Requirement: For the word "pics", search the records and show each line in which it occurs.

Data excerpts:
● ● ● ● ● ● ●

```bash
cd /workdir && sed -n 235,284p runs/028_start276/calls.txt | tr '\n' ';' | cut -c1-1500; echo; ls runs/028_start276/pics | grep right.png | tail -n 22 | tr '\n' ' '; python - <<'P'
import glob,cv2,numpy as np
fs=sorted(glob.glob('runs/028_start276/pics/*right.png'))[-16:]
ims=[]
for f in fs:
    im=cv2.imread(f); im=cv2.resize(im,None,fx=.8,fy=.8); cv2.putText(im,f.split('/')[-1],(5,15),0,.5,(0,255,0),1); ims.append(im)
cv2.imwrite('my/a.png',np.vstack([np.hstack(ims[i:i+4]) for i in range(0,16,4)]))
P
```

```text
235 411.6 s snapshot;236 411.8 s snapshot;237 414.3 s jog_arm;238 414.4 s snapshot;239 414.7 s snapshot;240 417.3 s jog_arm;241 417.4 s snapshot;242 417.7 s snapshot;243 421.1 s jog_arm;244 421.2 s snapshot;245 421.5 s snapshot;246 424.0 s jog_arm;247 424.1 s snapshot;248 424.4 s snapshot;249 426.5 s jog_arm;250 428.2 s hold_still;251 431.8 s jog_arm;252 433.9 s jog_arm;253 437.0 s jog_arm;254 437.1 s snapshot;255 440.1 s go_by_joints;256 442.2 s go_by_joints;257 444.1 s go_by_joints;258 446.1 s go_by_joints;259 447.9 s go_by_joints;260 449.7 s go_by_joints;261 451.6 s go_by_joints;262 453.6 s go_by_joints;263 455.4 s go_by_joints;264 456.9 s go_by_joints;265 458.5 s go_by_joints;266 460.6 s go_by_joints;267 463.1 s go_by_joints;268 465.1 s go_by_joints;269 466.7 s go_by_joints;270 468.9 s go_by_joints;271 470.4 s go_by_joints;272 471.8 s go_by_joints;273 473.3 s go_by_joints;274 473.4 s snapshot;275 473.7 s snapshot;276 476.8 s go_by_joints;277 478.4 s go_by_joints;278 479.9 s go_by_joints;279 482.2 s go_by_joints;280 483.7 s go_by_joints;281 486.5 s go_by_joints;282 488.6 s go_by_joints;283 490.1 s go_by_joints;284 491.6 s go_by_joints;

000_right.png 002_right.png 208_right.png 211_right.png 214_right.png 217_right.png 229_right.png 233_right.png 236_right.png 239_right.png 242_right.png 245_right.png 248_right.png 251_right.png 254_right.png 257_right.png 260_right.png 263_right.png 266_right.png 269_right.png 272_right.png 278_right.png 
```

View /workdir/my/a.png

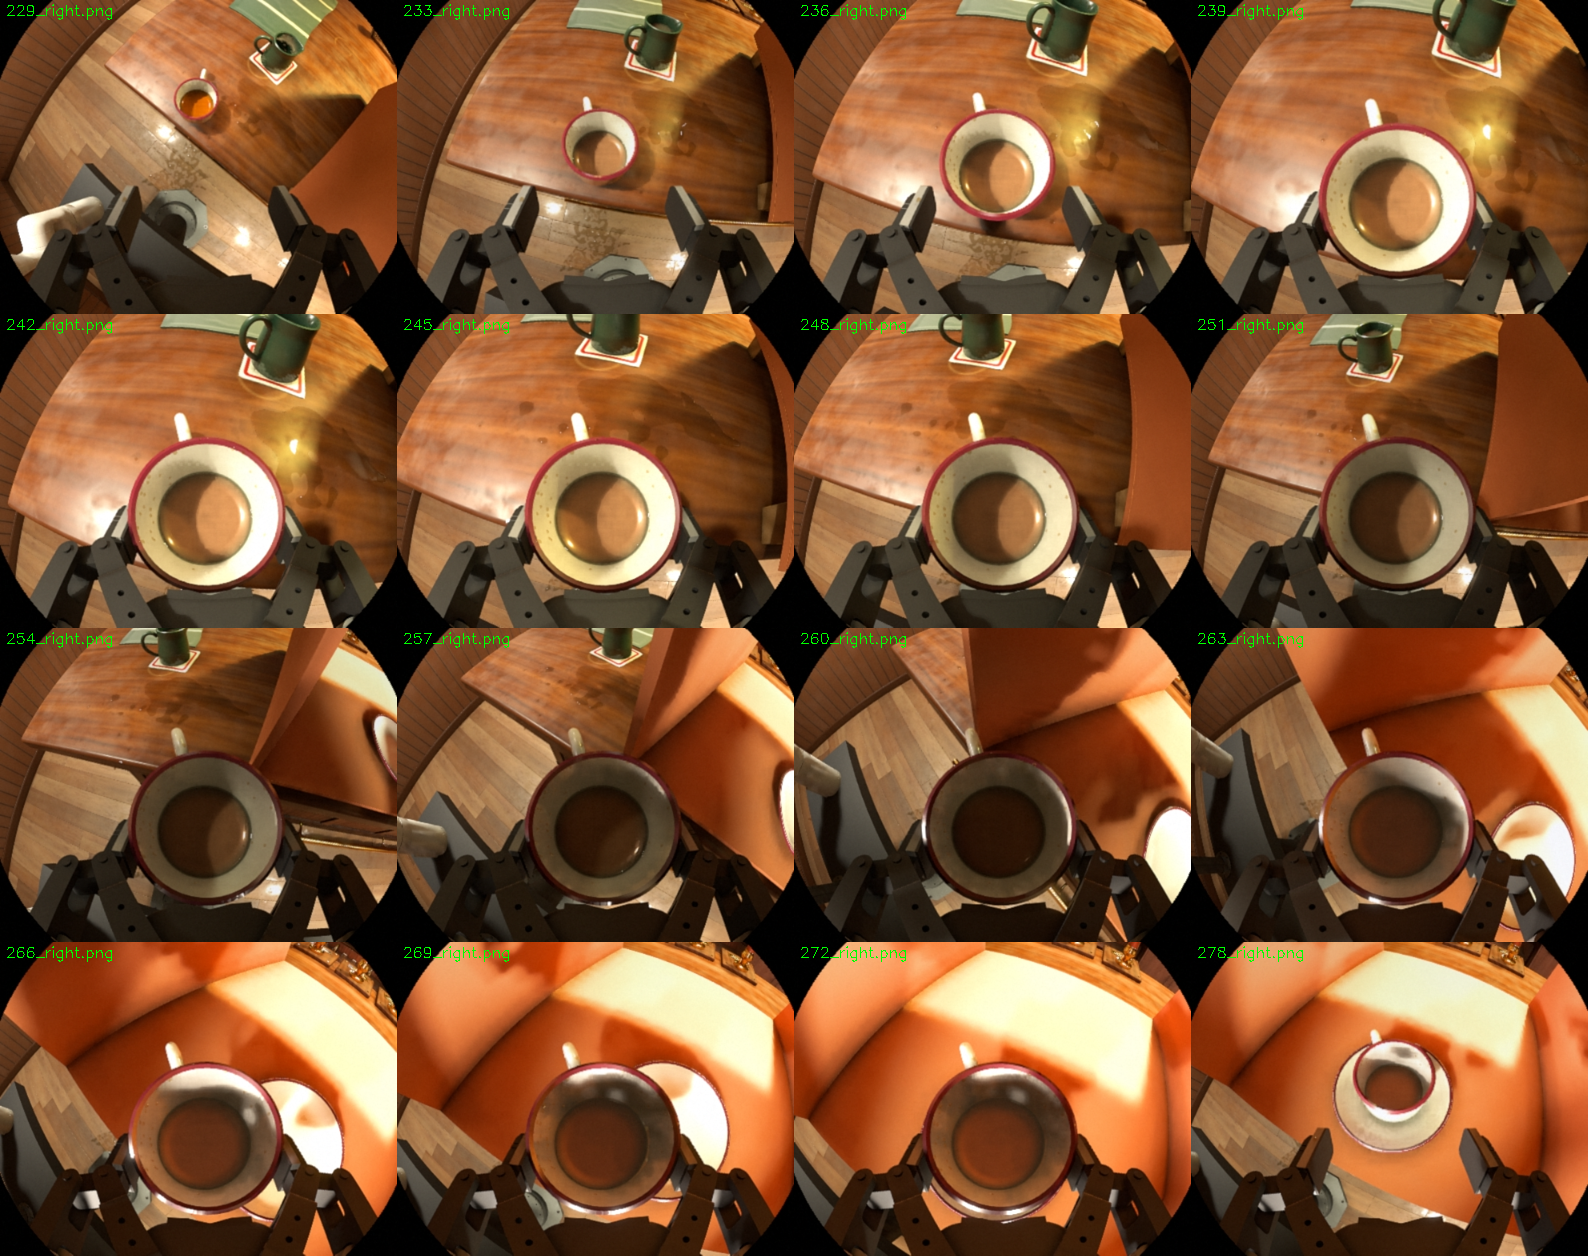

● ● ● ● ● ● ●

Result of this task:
cd /workdir && sed -n 235,284p runs/028_start276/calls.txt | tr '\n' ';' | cut -c1-1500; echo; ls runs/028_start276/pics | grep right.png | tail -n 22 | tr '\n' ' '; python - <<'P'
fs=sorted(glob.glob('runs/028_start276/pics/*right.png'))[-16:]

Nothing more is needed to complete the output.